One theme. One poet. One memoirist.

Saturday, July 24, 2010

Quilt

A little something about what I've learned from my grandmother, a quilter.


Love,


LLM


***


Quilter’s hands—a thimble on one finger, the soft tug of thread and needle through fabric, a careful hold on the quilter’s hoop, and, when the last stitch is made, a gentle smoothing over of the finished product as she inspects her work. I’ve not seen my grandmother quilt for nearly ten years, and yet these images of her are among the most powerful ones I have. They evoke stillness and peace, comfort and rest.


The nature of quilting is such that one takes fragments and makes them into a whole. The pieces, nothing in themselves, become something more, become art. In the knitting together, everything becomes important; no scrap is without purpose.


As a young girl I did not learn how to quilt from my grandmother, but I watched her piece together many quilts. I watched her choose the fabrics, the colors, the pattern and sew them into something new and glorious.


As a woman I am learning the art of metaphorical quilting. We Murphys are in the process of grieving. The thimble fell off, and the needle pierced the skin. Deep. Shaun’s death has left each of us feeling fragmented, torn. We are quilting this loss to our other ones. The Irish Chain is suddenly showing up in what was the Dresden Plate. The colors don’t match and the patterns make no sense. But we keep stitching anyway.


Every night I fall asleep under one of the quilts my grandma gave to me. It reminds me that the pieces do come together, that what is torn will be mended, that healing comes. That there is always another thing to be stitched.

Monday, July 19, 2010

How it Begins

Our theme for this week: Home

Weeds with shallow roots are the easiest to pull.

I learned this at a very young age, pulling weeds in my mother’s garden.
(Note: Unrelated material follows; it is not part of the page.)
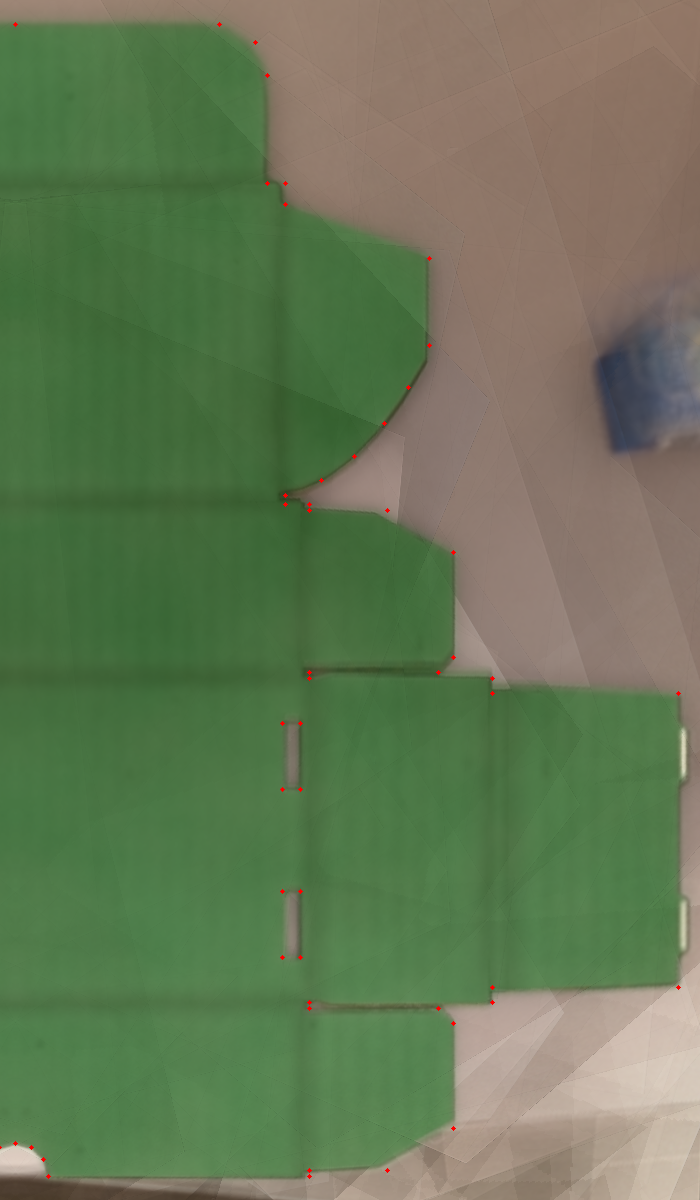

She taught me how to dig around the long, deep-searching central spike of a dandelion plant, and that pulling up the small shallow roots of plants that haven’t grown very far down into the soil was easier than letting them go for another hour, another day, another week. She also taught me that sometimes the frailest looking plants are the most resilient. Field bindweed was her favorite example. A delicate, clinging vine with white blossoms that looked like morning glories, it was harder than hell to pull out of the garden. It was deceptively frail looking, but had a network of shallow, webbed roots underground that drove us crazy.
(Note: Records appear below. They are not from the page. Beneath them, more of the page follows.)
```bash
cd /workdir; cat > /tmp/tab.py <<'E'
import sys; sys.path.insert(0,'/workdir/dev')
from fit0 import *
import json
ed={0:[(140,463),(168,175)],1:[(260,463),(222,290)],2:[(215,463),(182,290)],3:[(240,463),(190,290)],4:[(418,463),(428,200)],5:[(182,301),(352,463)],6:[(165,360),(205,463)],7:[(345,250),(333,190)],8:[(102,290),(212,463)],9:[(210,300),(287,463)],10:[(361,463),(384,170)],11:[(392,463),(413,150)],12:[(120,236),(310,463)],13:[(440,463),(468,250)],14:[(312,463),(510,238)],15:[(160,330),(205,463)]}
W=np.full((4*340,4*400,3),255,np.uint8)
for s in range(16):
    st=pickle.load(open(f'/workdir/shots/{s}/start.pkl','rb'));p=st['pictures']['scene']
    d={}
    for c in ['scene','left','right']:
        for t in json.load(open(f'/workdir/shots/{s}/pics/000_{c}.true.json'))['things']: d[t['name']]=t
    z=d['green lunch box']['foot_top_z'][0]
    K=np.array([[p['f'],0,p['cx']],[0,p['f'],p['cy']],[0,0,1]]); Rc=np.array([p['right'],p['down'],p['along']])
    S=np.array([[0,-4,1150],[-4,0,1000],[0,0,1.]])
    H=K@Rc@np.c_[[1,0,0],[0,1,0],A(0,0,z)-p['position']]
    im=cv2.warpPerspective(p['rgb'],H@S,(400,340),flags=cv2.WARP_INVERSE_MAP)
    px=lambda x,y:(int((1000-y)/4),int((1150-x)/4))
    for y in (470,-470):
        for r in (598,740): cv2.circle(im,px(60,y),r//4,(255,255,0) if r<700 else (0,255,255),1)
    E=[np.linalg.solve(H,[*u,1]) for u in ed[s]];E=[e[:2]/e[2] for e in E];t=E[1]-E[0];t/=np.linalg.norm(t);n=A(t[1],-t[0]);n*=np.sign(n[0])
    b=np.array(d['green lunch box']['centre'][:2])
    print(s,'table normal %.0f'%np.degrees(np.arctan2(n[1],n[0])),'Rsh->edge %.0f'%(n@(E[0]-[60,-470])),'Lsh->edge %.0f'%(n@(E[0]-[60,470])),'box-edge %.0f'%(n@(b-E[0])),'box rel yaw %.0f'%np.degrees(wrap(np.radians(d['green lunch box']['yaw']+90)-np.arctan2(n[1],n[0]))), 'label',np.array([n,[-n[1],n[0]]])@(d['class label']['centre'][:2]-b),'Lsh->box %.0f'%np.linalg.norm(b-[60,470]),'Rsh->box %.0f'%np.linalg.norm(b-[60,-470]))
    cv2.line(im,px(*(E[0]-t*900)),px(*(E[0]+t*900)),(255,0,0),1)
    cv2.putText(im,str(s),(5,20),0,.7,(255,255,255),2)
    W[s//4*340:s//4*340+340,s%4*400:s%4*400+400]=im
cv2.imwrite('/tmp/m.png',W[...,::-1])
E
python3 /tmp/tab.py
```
Whenever someone commented on how quickly my mother’s children were growing she would reply “they’re growing like weeds.” It was her way of acknowledging the rapidity of our change. And, I think, her hope that like the dandelions we were forever tearing up, we were putting down good strong roots.

These days, I’m feeling a little like the small weeds that keep getting turned over and pulled out before they have a chance to take hold. I’m packing my house to move for the 15th time in seven years. I still have boxes I haven’t unpacked from my move last summer. After all, it seemed stupid to settle into something I knew was only temporary. Despite my Bohemian gypsy roots, I’m tired of packing up my possessions at the end of every nine months and shipping off to a different apartment.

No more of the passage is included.